A full recovery likely won’t happen until the pandemic is over and the local economy begins to recover, said Sparrow, who added part of the decline is due to some local businesses closing.

Red Deer students are continuing to ride the bus to middle and high schools, however.

And route changes implemented last fall are resulting in some positive feedback from transit users. Sparrow heard people are pleased that buses are now running up and down Gaetz Avenue on Route 1, providing quick and easy access between north and south Red Deer.

The diagonal new Routes 2 and 4 are also “extremely popular,” he said, providing transportation from the Kentwood station in the city’s northwest, along 67th Street and 30th Avenue to the Collicutt Centre in the southeast, and then looping to the Bower Place Mall.

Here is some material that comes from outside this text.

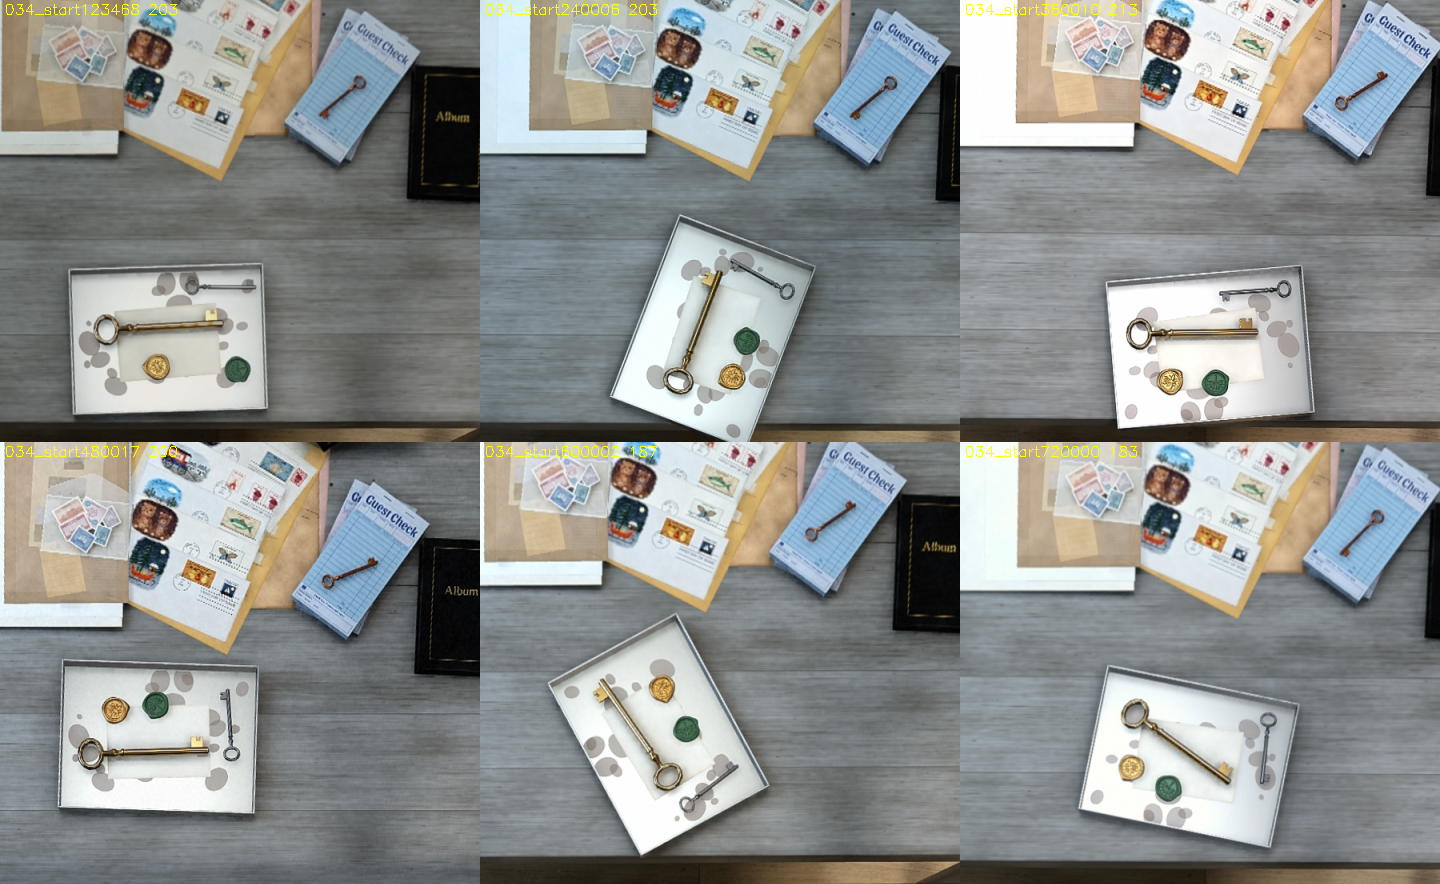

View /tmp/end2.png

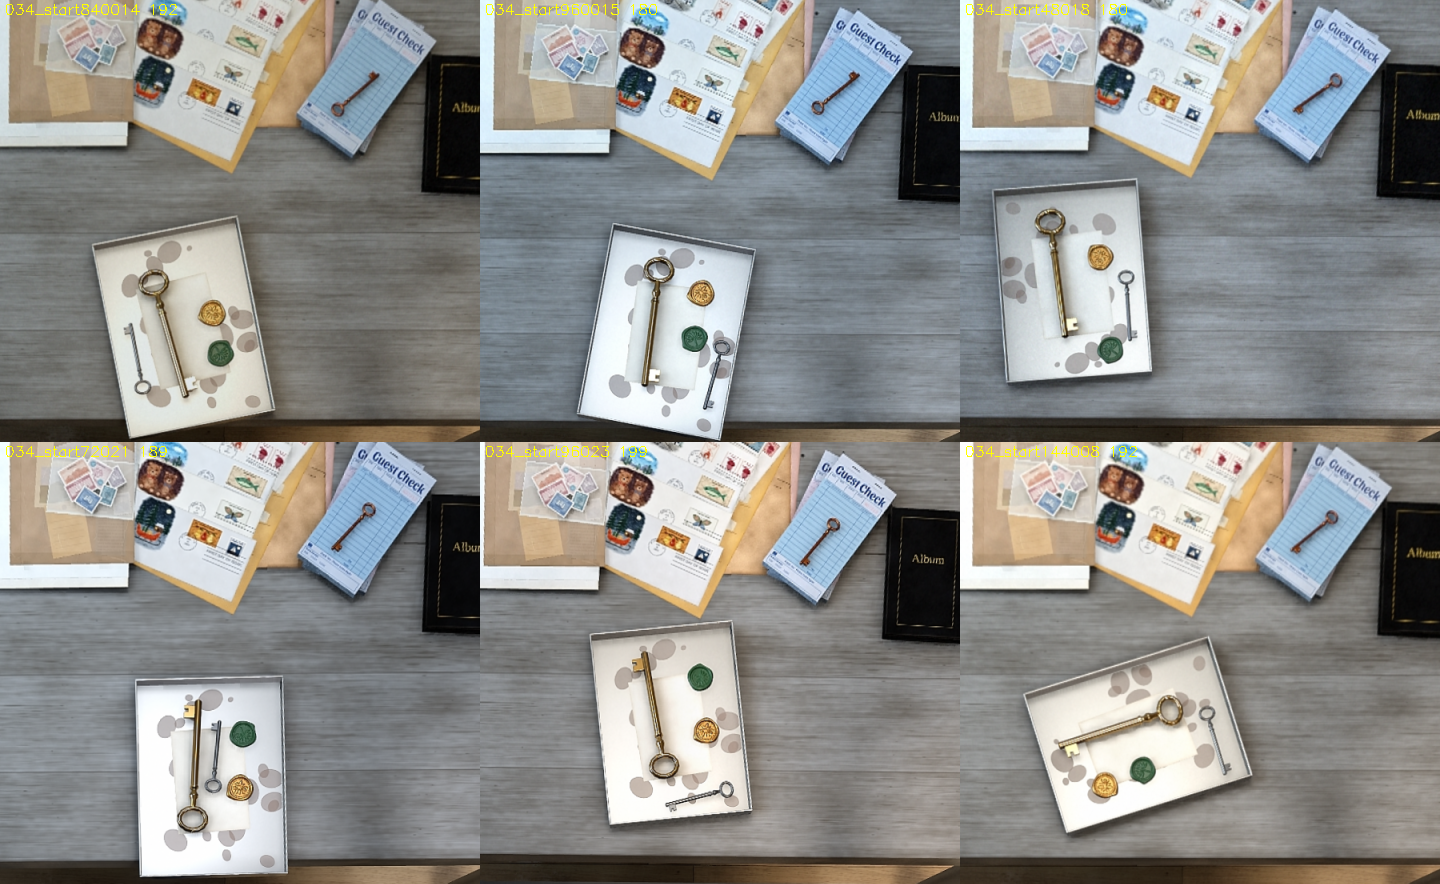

“Customers are getting used to the new system and they are liking it,” added Sparrow. The route changes have led to more shelters and bus stop improvements.

The transit system continues to operate with 63 full-sized buses and 23 Action buses, for people with disabilities.

During recent city budget talks there was discussion about purchasing some shorter buses to run during less busy periods. City Coun. Lawrence Lee also brought up the idea of starting up a dial-a-bus service rather than running large, empty buses at night when there’s low ridership.

Various network improvements are being discussed, said Sparrow. But all plans and timelines are having to be reviewed in light of the pandemic.